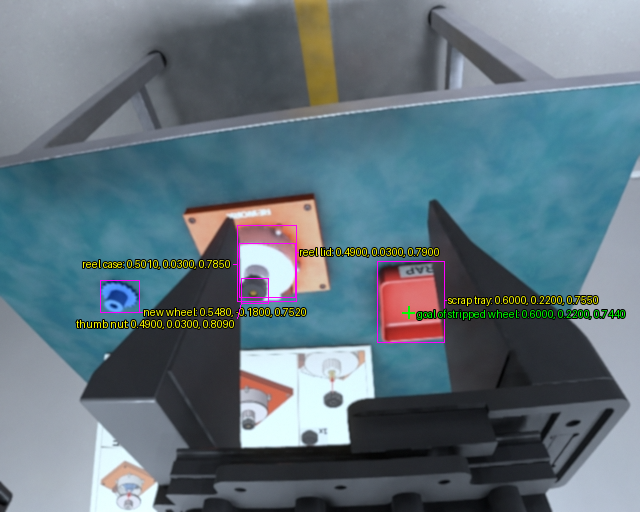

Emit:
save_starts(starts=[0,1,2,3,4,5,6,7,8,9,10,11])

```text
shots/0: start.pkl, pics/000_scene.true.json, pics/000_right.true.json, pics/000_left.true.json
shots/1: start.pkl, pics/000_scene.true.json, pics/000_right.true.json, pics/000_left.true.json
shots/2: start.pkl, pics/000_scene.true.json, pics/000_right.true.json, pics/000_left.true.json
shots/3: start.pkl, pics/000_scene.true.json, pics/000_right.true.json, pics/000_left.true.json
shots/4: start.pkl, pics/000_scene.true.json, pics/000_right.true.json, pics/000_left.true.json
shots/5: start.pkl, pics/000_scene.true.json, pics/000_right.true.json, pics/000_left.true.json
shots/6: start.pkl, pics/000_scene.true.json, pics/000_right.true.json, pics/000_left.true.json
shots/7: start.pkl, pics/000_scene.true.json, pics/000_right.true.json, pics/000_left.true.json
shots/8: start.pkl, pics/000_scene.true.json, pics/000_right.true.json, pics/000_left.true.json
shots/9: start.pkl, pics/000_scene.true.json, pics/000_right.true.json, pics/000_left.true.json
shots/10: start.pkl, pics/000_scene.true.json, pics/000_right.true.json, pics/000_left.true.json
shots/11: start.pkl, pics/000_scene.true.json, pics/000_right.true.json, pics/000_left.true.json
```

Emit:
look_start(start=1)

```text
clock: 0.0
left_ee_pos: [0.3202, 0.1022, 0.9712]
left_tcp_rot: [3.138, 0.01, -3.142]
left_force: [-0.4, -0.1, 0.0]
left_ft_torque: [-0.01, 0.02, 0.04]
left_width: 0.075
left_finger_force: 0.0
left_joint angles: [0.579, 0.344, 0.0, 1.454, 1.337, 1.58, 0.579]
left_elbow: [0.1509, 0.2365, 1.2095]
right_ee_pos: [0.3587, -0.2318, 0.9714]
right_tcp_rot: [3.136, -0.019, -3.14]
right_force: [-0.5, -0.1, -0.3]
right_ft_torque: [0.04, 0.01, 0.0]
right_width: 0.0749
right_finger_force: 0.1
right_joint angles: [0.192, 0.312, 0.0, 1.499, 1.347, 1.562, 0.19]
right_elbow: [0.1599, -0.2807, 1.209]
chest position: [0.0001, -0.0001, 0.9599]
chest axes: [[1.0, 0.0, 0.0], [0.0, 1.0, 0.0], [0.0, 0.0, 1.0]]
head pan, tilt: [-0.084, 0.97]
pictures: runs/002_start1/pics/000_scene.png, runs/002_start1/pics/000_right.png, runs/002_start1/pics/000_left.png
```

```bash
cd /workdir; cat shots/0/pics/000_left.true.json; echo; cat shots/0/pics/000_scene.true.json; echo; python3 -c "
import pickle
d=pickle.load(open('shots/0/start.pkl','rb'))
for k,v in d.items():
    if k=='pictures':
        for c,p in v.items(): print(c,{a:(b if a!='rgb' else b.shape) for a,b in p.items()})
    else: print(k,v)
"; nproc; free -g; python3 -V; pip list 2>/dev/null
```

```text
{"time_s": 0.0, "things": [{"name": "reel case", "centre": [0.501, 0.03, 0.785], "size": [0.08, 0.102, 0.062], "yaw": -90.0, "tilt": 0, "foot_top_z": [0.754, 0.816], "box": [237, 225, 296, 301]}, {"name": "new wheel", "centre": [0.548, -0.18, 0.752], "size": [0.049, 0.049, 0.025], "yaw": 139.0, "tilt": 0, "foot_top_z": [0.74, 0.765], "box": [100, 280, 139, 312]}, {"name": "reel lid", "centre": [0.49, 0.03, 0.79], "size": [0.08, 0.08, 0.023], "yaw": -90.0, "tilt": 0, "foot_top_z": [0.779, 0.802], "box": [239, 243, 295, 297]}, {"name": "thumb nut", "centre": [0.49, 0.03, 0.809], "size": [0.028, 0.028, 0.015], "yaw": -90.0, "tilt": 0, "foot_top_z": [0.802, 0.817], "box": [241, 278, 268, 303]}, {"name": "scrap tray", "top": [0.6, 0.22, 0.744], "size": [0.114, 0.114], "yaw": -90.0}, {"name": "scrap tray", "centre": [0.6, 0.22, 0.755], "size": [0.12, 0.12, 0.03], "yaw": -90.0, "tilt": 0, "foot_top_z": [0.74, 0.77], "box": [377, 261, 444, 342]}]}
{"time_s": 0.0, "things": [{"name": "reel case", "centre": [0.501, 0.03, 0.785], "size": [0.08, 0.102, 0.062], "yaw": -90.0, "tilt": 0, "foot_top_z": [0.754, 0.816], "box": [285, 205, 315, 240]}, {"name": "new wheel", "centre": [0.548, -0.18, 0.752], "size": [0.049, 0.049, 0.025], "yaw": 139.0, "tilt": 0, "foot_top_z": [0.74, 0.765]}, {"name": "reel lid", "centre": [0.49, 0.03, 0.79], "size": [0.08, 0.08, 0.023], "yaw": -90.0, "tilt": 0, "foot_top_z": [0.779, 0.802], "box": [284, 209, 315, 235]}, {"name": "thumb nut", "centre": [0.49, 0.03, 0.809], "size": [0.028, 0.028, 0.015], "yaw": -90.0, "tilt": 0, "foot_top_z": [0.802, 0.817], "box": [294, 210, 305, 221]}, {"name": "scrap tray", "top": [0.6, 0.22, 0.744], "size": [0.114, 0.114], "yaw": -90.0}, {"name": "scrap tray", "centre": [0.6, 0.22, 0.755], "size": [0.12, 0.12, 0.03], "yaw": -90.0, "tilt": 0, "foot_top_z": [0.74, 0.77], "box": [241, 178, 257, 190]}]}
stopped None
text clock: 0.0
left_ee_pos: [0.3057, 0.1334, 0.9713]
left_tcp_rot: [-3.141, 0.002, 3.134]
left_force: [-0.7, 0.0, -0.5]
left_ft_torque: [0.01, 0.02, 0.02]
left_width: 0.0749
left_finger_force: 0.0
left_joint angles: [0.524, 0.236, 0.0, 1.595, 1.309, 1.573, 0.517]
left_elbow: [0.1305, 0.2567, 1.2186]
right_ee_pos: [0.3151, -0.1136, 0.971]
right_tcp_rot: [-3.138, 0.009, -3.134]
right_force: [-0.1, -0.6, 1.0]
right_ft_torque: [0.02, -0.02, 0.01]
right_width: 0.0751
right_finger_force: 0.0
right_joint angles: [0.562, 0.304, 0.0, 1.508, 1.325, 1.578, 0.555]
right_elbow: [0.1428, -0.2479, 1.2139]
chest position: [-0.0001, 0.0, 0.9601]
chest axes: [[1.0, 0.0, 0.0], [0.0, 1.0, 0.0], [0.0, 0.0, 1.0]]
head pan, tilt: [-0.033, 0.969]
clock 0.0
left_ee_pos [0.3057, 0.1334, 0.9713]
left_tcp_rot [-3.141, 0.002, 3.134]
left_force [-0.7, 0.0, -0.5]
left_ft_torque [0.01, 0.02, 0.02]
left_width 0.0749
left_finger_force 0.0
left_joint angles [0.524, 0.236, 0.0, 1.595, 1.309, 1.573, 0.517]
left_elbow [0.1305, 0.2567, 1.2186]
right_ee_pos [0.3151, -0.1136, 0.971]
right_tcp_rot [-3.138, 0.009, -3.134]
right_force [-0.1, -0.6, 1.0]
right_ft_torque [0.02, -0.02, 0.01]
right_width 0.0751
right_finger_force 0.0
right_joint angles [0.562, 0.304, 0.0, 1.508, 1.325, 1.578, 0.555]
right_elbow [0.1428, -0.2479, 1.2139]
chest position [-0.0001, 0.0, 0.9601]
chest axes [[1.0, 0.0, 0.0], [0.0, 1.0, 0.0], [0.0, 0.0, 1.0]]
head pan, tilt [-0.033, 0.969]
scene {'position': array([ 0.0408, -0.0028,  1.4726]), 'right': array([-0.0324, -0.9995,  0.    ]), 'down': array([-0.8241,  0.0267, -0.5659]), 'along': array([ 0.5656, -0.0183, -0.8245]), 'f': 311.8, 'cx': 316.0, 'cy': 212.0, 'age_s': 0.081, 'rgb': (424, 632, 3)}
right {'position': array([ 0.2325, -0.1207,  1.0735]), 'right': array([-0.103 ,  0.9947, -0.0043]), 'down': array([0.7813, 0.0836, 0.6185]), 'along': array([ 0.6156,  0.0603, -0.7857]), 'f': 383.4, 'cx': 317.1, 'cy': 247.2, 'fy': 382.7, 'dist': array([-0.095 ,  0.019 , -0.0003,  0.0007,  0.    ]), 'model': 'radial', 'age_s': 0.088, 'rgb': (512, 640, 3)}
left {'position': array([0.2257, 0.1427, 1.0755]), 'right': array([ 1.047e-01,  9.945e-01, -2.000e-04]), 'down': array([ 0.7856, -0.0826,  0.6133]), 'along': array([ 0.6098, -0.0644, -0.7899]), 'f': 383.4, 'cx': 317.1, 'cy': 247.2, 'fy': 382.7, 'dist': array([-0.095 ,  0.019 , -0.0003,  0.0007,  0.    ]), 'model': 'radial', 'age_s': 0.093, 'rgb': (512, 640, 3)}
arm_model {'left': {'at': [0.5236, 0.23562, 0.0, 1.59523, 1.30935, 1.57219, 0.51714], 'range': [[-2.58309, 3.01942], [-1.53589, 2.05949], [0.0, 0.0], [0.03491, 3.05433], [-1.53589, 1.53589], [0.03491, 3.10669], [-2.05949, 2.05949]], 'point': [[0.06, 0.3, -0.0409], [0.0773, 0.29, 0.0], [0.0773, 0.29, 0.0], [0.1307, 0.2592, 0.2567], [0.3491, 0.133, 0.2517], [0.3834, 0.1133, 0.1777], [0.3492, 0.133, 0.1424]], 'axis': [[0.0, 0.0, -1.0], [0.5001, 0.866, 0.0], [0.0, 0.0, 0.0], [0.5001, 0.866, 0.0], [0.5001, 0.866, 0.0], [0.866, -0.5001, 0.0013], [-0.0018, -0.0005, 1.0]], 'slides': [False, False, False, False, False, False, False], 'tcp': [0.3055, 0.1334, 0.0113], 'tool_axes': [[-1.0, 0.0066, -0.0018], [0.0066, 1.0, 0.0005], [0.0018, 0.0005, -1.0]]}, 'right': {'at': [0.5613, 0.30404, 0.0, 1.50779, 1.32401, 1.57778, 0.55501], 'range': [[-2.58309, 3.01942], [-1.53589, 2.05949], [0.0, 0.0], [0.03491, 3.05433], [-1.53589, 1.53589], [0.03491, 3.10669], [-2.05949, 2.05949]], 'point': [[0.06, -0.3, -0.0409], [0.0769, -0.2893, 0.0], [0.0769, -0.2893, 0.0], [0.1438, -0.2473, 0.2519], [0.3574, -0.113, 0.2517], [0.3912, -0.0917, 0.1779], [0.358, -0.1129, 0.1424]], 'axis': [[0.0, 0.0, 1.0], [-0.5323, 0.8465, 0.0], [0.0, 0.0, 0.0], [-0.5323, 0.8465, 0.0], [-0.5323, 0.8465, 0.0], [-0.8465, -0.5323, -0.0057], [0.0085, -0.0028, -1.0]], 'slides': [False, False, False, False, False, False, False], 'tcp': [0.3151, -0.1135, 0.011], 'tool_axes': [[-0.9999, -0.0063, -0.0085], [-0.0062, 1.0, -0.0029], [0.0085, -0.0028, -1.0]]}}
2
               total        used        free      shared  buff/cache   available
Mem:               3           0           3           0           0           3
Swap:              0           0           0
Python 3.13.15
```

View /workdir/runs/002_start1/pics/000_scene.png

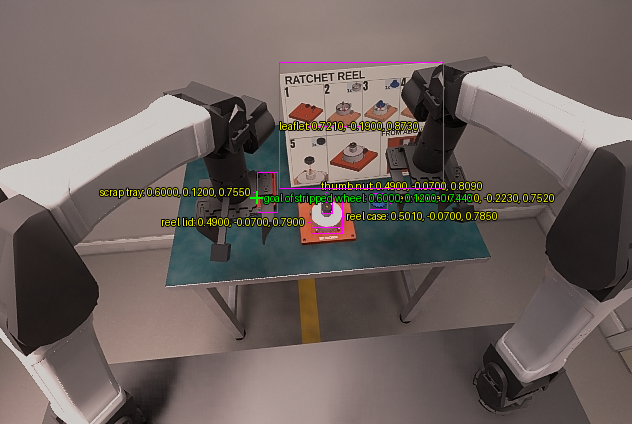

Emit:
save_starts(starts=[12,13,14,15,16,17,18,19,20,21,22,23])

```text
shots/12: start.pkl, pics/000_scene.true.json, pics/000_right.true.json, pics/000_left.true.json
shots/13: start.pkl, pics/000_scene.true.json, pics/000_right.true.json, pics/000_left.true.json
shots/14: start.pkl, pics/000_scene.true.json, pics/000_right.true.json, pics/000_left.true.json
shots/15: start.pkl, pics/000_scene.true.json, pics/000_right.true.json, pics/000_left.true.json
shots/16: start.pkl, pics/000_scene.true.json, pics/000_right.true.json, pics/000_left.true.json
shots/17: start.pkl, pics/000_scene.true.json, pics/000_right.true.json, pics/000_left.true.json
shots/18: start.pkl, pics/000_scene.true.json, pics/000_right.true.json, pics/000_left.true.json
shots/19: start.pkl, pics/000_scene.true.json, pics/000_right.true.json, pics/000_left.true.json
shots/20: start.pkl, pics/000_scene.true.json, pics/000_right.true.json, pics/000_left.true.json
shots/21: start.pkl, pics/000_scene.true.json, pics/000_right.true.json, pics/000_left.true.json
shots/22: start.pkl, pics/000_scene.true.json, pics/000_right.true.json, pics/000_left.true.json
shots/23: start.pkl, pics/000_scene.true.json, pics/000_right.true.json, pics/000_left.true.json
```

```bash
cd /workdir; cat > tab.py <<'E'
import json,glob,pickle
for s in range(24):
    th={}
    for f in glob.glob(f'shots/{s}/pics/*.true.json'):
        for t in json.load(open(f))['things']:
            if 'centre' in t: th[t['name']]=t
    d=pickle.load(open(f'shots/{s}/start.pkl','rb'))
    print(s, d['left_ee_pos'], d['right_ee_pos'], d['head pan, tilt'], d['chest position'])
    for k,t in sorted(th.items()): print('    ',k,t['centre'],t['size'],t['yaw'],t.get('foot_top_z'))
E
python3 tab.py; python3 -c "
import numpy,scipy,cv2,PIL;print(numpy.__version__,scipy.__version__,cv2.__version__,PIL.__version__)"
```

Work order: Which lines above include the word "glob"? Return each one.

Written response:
import json,glob,pickle
    for f in glob.glob(f'shots/{s}/pics/*.true.json'):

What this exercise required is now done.